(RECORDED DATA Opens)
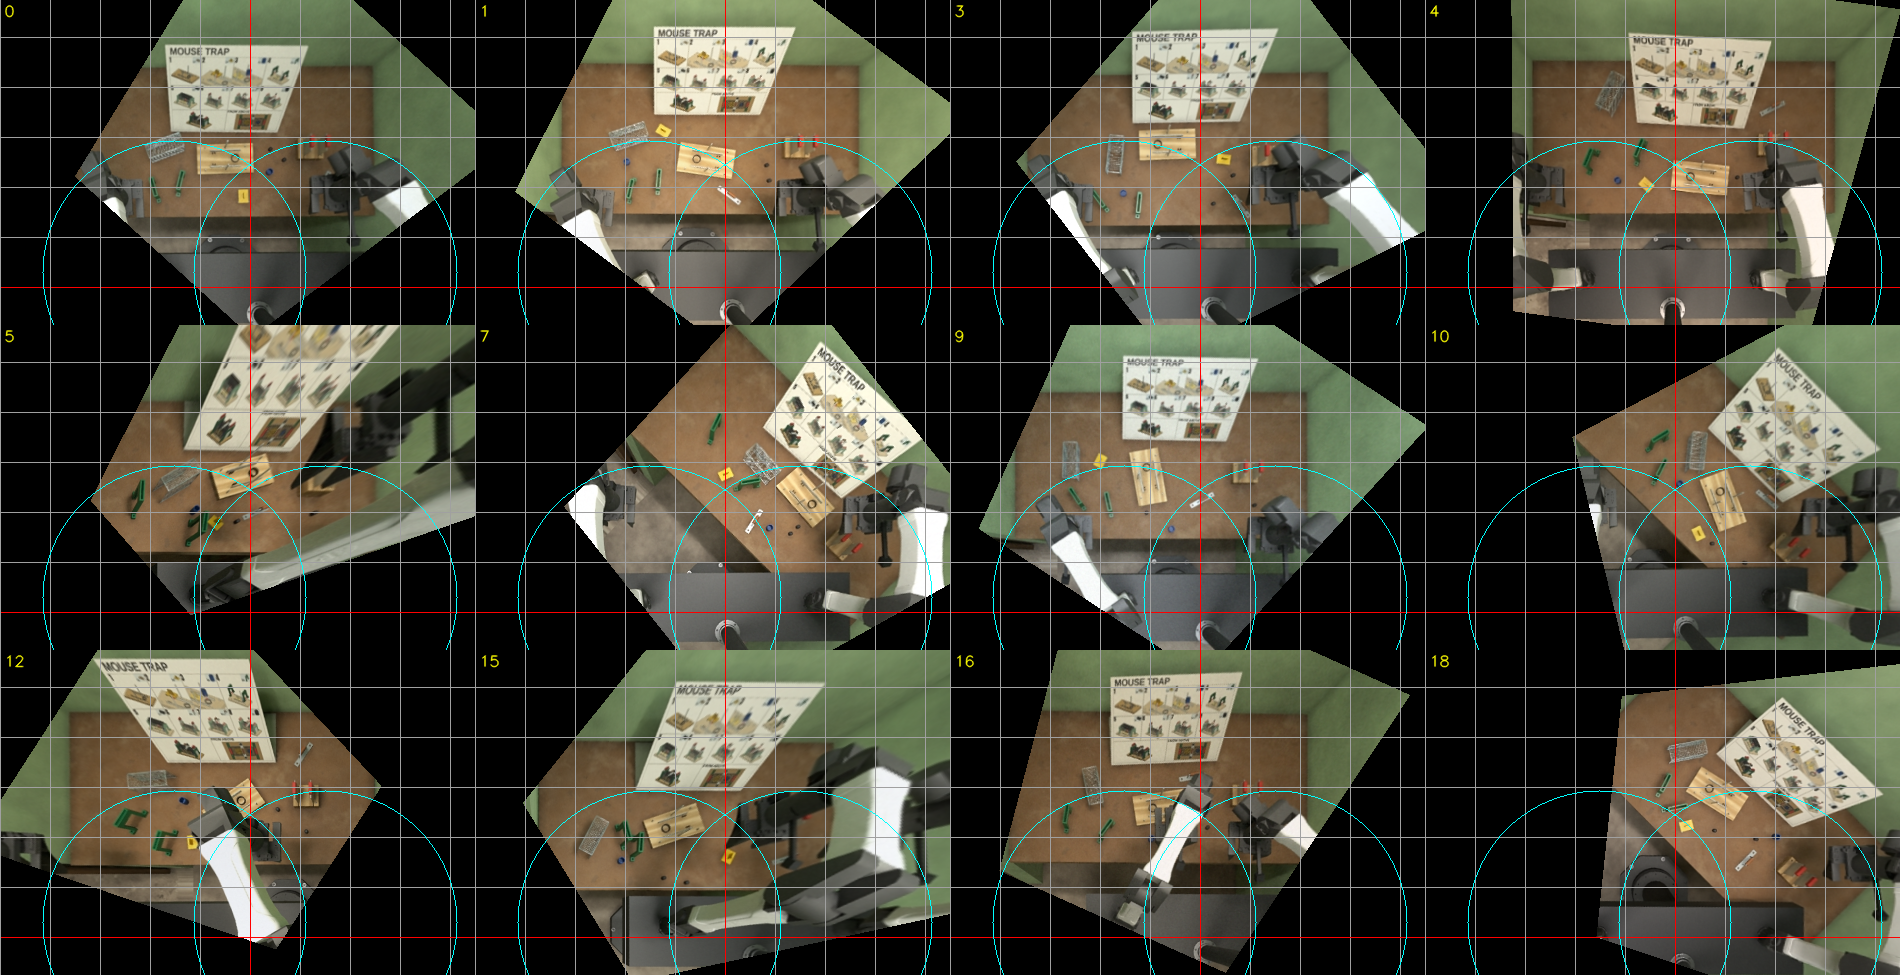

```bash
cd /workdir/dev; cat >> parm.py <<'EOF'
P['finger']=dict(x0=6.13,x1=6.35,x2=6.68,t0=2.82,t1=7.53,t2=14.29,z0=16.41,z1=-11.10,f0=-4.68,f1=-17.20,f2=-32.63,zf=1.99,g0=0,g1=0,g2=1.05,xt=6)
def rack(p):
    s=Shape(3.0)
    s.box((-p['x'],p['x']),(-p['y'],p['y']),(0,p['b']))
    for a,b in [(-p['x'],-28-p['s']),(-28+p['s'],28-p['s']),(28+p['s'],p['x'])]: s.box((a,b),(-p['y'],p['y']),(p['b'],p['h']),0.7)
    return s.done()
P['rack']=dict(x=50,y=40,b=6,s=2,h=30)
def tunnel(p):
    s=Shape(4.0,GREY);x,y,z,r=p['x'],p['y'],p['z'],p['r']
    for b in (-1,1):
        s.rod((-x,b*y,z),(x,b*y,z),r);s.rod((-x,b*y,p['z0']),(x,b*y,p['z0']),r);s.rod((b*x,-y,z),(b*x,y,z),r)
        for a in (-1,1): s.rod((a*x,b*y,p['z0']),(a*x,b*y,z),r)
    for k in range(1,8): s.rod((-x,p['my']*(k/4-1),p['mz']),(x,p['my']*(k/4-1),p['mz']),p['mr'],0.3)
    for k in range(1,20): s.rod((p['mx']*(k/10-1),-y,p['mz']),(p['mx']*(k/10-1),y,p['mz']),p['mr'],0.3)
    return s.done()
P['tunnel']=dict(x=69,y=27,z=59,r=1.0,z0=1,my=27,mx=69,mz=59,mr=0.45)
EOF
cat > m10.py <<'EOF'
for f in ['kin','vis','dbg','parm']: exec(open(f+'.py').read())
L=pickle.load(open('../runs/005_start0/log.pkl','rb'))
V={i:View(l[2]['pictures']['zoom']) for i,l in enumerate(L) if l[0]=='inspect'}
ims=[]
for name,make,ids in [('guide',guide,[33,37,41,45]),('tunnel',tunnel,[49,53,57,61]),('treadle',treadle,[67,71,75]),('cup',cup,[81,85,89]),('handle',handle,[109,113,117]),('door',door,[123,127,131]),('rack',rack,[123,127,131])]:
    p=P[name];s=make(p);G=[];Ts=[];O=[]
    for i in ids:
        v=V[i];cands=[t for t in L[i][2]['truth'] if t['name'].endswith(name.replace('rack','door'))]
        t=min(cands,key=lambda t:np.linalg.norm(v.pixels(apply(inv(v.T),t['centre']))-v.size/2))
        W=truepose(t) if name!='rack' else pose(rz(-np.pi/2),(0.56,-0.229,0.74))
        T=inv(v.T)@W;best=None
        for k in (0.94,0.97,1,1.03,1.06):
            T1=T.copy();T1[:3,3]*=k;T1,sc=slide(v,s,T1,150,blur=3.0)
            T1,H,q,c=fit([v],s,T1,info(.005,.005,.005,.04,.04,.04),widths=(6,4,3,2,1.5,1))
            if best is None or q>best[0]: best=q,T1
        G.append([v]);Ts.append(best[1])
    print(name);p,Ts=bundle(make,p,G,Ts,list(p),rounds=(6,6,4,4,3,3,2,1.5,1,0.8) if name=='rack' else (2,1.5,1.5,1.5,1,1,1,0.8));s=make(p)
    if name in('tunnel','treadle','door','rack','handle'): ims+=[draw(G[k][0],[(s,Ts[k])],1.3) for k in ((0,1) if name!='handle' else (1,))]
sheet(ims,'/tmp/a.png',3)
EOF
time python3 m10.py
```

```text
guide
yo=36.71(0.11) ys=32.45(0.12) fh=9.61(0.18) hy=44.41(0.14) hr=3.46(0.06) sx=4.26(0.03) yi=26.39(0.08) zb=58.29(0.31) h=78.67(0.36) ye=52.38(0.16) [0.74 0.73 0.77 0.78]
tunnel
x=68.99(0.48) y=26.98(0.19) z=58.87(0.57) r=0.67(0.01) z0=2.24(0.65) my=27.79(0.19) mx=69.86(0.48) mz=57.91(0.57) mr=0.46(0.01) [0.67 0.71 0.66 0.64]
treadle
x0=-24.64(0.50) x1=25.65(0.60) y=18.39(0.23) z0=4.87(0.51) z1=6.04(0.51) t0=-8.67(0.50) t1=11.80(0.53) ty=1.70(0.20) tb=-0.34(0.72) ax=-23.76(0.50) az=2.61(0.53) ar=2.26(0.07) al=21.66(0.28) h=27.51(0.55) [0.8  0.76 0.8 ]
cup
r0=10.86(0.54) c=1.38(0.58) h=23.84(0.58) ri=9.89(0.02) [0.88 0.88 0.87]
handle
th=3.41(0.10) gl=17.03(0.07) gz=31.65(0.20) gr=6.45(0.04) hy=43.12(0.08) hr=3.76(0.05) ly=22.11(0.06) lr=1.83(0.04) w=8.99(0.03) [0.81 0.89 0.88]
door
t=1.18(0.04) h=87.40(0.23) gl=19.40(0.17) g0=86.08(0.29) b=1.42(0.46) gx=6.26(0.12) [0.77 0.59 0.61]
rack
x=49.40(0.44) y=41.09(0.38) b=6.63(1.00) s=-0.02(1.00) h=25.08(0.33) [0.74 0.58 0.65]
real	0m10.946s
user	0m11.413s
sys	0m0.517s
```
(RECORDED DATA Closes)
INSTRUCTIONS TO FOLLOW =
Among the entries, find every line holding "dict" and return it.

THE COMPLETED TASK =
P['finger']=dict(x0=6.13,x1=6.35,x2=6.68,t0=2.82,t1=7.53,t2=14.29,z0=16.41,z1=-11.10,f0=-4.68,f1=-17.20,f2=-32.63,zf=1.99,g0=0,g1=0,g2=1.05,xt=6)
P['rack']=dict(x=50,y=40,b=6,s=2,h=30)
P['tunnel']=dict(x=69,y=27,z=59,r=1.0,z0=1,my=27,mx=69,mz=59,mr=0.45)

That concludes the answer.